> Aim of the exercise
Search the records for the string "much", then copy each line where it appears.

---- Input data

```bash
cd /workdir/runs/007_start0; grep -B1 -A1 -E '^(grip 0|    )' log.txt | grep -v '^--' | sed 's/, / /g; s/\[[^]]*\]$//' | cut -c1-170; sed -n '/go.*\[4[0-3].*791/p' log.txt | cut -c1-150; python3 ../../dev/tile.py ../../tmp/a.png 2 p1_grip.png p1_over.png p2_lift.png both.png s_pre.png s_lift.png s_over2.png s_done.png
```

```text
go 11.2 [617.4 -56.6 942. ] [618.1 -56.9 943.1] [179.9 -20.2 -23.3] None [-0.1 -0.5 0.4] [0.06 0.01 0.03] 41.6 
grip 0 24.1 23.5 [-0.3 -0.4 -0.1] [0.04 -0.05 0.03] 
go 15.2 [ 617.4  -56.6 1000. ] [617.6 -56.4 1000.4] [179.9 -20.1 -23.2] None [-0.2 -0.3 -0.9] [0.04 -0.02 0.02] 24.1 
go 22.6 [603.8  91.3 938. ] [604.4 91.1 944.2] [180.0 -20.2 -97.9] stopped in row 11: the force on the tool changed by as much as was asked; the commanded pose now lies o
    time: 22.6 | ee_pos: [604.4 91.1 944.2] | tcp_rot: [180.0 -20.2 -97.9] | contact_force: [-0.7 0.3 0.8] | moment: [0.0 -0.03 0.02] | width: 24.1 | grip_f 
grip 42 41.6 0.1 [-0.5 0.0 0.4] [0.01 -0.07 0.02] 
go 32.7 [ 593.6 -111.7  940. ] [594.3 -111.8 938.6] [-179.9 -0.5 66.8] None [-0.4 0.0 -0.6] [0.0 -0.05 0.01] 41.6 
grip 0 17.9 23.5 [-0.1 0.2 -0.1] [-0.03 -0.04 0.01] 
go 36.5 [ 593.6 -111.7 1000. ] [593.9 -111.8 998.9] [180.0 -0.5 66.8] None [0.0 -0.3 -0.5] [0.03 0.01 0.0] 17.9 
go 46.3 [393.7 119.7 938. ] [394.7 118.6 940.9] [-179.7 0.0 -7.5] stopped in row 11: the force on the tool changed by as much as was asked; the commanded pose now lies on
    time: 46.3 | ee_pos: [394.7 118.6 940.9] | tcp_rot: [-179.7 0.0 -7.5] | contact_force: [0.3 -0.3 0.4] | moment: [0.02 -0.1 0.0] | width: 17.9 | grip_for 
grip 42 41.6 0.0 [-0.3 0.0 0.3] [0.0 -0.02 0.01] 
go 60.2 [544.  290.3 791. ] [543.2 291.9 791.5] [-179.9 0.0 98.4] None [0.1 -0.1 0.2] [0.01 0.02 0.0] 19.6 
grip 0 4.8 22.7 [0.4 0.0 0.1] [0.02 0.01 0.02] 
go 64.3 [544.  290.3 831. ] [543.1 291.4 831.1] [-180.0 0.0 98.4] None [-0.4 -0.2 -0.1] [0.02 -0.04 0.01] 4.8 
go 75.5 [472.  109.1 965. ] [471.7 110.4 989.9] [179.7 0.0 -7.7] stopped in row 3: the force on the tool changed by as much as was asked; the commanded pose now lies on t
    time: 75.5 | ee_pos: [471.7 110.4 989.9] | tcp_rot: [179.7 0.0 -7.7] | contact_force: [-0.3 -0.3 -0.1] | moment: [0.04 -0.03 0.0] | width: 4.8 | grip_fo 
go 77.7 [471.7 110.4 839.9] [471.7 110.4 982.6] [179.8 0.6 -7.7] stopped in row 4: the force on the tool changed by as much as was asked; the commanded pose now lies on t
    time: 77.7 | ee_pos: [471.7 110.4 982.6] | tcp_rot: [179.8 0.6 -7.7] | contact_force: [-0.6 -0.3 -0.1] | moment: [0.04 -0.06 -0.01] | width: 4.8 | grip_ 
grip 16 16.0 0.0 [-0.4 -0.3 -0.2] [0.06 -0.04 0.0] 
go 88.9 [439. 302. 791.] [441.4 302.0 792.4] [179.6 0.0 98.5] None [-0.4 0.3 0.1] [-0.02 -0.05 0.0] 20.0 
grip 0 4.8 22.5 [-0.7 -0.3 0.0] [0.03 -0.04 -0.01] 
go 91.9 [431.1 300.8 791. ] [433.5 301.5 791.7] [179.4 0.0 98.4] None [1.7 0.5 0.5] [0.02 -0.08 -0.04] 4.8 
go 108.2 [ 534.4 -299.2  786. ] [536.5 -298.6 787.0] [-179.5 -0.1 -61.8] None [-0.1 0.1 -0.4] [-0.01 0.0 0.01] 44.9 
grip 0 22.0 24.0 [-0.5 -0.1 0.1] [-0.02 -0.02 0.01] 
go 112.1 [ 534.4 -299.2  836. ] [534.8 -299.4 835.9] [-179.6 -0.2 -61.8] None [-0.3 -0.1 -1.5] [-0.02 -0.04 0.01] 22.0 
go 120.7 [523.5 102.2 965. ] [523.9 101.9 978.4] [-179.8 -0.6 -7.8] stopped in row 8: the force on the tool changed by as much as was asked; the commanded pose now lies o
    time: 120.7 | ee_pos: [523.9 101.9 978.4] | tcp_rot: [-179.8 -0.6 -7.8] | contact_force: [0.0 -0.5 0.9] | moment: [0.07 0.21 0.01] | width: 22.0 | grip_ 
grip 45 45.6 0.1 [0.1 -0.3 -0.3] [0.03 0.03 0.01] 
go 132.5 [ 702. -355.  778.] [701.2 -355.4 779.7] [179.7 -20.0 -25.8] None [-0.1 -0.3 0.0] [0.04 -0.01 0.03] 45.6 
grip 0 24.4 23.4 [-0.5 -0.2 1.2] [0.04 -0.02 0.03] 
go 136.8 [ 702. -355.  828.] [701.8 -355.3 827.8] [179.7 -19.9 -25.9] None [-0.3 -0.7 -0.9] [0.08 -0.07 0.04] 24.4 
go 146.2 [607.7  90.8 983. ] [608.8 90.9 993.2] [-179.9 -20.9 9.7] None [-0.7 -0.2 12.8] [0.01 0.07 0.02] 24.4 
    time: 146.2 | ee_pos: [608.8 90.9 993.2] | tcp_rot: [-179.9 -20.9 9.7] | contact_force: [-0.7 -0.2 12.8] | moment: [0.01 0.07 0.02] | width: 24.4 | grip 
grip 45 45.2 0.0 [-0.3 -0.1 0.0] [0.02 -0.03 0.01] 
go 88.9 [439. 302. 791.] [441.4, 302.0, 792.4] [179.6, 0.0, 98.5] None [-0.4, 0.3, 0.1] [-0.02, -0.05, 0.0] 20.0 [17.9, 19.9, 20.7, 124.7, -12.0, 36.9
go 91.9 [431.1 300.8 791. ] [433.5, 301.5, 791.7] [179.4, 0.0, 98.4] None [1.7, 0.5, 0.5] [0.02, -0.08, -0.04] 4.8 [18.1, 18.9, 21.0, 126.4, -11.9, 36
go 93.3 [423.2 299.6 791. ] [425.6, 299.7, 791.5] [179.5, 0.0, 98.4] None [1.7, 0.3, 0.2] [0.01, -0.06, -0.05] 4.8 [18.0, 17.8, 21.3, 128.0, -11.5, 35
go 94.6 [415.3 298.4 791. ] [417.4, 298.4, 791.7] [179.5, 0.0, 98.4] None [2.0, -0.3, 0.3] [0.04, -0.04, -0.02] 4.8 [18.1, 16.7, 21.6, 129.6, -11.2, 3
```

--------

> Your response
go 22.6 [603.8  91.3 938. ] [604.4 91.1 944.2] [180.0 -20.2 -97.9] stopped in row 11: the force on the tool changed by as much as was asked; the commanded pose now lies o
go 46.3 [393.7 119.7 938. ] [394.7 118.6 940.9] [-179.7 0.0 -7.5] stopped in row 11: the force on the tool changed by as much as was asked; the commanded pose now lies on
go 75.5 [472.  109.1 965. ] [471.7 110.4 989.9] [179.7 0.0 -7.7] stopped in row 3: the force on the tool changed by as much as was asked; the commanded pose now lies on t
go 77.7 [471.7 110.4 839.9] [471.7 110.4 982.6] [179.8 0.6 -7.7] stopped in row 4: the force on the tool changed by as much as was asked; the commanded pose now lies on t
go 120.7 [523.5 102.2 965. ] [523.9 101.9 978.4] [-179.8 -0.6 -7.8] stopped in row 8: the force on the tool changed by as much as was asked; the commanded pose now lies o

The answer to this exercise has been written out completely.